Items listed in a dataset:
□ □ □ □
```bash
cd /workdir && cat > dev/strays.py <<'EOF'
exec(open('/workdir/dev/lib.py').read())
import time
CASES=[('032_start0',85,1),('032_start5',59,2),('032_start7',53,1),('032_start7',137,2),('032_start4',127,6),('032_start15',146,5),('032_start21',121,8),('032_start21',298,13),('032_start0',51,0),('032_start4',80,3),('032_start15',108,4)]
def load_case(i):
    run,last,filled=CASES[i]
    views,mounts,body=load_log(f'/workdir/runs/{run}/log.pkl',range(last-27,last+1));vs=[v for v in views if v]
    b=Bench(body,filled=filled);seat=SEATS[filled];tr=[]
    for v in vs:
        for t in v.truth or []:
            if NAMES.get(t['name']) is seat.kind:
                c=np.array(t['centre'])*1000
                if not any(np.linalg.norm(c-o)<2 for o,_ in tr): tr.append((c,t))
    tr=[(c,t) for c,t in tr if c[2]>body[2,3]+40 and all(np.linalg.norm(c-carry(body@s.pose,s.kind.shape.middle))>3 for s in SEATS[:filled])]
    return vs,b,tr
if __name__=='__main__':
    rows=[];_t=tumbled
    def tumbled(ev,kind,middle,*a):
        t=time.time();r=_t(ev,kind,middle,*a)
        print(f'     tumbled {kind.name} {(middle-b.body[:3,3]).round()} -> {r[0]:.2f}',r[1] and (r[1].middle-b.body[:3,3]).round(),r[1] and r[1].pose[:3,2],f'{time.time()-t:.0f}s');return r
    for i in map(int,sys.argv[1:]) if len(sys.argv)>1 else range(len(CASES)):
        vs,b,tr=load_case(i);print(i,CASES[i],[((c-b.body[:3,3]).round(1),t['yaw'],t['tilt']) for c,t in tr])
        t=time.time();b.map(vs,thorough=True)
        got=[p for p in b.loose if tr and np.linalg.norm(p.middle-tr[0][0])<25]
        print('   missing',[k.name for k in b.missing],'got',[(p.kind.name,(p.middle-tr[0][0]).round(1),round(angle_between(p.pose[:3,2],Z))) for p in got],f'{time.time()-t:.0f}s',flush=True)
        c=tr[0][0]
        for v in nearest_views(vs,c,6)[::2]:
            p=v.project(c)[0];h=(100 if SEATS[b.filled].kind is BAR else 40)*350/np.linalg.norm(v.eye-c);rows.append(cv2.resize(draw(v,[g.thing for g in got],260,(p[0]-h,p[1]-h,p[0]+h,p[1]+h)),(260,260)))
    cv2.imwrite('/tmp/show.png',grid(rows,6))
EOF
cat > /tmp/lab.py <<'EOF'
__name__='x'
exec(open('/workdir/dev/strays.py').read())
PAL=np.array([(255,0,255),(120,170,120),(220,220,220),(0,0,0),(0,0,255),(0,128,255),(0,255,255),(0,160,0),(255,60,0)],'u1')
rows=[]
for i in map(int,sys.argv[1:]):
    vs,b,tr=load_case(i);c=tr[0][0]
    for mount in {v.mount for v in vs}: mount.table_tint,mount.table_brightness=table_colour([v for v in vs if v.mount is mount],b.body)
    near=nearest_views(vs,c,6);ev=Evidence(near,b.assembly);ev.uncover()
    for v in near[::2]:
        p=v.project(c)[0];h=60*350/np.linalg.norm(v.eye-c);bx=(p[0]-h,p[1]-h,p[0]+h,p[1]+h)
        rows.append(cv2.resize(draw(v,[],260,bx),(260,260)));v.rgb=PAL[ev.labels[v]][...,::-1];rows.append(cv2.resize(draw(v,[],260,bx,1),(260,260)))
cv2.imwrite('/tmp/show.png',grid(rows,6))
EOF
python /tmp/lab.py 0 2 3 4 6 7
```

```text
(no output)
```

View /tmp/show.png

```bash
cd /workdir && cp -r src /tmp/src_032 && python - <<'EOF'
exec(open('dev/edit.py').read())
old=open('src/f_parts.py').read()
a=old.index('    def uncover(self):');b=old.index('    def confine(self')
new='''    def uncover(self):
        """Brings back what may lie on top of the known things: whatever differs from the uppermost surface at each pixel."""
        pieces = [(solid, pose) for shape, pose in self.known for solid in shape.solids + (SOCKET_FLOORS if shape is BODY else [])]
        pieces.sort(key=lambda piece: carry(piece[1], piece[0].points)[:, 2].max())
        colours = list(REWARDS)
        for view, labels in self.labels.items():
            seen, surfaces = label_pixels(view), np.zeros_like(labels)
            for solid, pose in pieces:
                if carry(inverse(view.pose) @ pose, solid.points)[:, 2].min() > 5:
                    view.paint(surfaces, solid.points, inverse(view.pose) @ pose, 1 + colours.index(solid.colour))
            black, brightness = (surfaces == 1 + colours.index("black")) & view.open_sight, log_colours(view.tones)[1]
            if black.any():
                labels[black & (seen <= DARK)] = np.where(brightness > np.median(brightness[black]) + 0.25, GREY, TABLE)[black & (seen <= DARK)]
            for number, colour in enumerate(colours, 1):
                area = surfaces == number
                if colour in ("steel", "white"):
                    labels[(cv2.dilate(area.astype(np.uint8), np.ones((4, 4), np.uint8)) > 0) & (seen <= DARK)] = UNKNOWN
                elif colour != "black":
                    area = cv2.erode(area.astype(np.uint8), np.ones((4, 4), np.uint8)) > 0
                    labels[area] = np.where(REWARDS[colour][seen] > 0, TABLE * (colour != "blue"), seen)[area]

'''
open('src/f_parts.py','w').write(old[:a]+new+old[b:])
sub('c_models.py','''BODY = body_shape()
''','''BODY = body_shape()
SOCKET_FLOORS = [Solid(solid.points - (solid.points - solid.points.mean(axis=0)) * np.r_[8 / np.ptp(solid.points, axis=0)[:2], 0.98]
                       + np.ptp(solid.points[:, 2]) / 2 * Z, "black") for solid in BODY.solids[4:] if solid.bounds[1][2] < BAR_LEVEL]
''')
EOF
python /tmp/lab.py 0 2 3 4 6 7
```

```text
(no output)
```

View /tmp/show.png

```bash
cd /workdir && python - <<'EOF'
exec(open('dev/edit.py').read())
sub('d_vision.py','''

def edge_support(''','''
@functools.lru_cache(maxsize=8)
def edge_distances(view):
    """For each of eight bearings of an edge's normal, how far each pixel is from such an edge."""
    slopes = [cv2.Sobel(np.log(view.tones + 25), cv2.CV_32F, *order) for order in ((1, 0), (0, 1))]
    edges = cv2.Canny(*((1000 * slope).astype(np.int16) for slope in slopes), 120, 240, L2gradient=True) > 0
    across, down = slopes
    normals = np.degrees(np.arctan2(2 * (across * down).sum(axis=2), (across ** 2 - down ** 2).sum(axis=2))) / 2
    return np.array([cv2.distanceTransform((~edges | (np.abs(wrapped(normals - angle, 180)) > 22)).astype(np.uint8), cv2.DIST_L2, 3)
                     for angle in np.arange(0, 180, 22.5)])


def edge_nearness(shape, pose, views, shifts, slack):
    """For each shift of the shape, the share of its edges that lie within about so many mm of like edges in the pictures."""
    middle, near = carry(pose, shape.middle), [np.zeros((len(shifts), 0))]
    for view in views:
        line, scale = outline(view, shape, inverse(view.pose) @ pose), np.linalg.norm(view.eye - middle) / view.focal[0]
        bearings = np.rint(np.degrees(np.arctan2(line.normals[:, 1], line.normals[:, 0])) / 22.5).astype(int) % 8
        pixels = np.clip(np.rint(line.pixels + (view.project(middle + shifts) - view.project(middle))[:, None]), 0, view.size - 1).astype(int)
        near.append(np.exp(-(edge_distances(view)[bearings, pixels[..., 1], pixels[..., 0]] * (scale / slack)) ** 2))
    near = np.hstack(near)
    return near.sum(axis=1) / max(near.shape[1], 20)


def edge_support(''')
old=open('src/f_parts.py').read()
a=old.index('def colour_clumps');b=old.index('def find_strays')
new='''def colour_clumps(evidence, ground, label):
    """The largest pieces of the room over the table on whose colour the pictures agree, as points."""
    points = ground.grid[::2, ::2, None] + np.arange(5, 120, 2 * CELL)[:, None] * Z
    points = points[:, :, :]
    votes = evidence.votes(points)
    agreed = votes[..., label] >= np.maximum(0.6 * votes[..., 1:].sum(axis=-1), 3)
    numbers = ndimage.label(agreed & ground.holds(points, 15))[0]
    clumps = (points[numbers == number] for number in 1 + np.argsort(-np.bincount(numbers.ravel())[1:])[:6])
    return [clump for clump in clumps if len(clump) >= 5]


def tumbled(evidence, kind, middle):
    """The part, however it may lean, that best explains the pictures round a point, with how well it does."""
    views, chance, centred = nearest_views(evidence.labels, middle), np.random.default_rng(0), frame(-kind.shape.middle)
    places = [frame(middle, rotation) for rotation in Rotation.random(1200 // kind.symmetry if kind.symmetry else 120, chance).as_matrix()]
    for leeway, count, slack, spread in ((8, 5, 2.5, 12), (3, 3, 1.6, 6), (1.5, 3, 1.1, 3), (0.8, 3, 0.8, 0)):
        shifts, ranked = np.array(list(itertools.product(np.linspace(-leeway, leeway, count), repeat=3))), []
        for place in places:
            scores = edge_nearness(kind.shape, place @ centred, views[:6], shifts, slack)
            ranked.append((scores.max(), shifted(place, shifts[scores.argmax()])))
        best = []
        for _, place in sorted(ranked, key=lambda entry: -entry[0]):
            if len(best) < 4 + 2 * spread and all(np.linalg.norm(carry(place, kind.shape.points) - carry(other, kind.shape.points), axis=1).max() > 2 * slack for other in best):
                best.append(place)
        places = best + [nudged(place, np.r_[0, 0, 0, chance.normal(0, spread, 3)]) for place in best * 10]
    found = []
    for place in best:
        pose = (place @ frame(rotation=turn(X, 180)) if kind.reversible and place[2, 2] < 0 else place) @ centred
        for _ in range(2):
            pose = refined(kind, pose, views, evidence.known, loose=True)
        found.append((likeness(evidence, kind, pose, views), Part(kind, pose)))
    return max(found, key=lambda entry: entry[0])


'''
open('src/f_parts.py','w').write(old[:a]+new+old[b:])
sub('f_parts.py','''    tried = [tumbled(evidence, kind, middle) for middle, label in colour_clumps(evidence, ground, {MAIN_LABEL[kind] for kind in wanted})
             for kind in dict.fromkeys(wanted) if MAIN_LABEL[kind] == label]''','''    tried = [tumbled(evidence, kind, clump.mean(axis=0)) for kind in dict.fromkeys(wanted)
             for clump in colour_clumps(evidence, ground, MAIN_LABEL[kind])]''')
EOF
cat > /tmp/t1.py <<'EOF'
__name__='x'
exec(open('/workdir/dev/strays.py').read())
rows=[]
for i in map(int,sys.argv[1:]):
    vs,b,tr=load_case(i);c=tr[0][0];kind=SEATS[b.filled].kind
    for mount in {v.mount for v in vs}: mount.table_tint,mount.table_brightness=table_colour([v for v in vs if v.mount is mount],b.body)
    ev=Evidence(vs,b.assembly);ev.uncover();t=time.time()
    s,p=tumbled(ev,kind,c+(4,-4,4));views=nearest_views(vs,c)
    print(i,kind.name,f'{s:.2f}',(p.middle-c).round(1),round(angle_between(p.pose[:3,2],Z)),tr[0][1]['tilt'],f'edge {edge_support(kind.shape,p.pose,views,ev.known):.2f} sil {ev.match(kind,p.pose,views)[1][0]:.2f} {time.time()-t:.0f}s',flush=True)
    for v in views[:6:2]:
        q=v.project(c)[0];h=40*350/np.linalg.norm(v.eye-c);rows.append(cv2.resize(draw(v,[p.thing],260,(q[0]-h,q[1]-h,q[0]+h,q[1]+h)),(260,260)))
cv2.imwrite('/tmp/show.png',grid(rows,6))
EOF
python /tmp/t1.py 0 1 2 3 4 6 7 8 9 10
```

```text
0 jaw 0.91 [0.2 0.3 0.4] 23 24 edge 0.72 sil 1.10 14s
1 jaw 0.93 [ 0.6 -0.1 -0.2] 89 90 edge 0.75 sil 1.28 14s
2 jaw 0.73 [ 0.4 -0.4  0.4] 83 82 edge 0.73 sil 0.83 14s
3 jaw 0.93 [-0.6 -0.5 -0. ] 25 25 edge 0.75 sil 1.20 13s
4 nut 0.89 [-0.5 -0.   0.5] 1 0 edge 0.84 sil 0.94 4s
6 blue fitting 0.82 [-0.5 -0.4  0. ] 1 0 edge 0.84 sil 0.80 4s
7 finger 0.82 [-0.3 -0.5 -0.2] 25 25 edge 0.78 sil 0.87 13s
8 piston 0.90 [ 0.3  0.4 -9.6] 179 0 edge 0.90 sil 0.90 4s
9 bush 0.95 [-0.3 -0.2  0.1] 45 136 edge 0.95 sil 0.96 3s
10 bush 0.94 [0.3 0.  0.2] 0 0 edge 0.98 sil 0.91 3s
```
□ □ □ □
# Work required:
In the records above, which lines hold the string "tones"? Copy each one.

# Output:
            black, brightness = (surfaces == 1 + colours.index("black")) & view.open_sight, log_colours(view.tones)[1]
    slopes = [cv2.Sobel(np.log(view.tones + 25), cv2.CV_32F, *order) for order in ((1, 0), (0, 1))]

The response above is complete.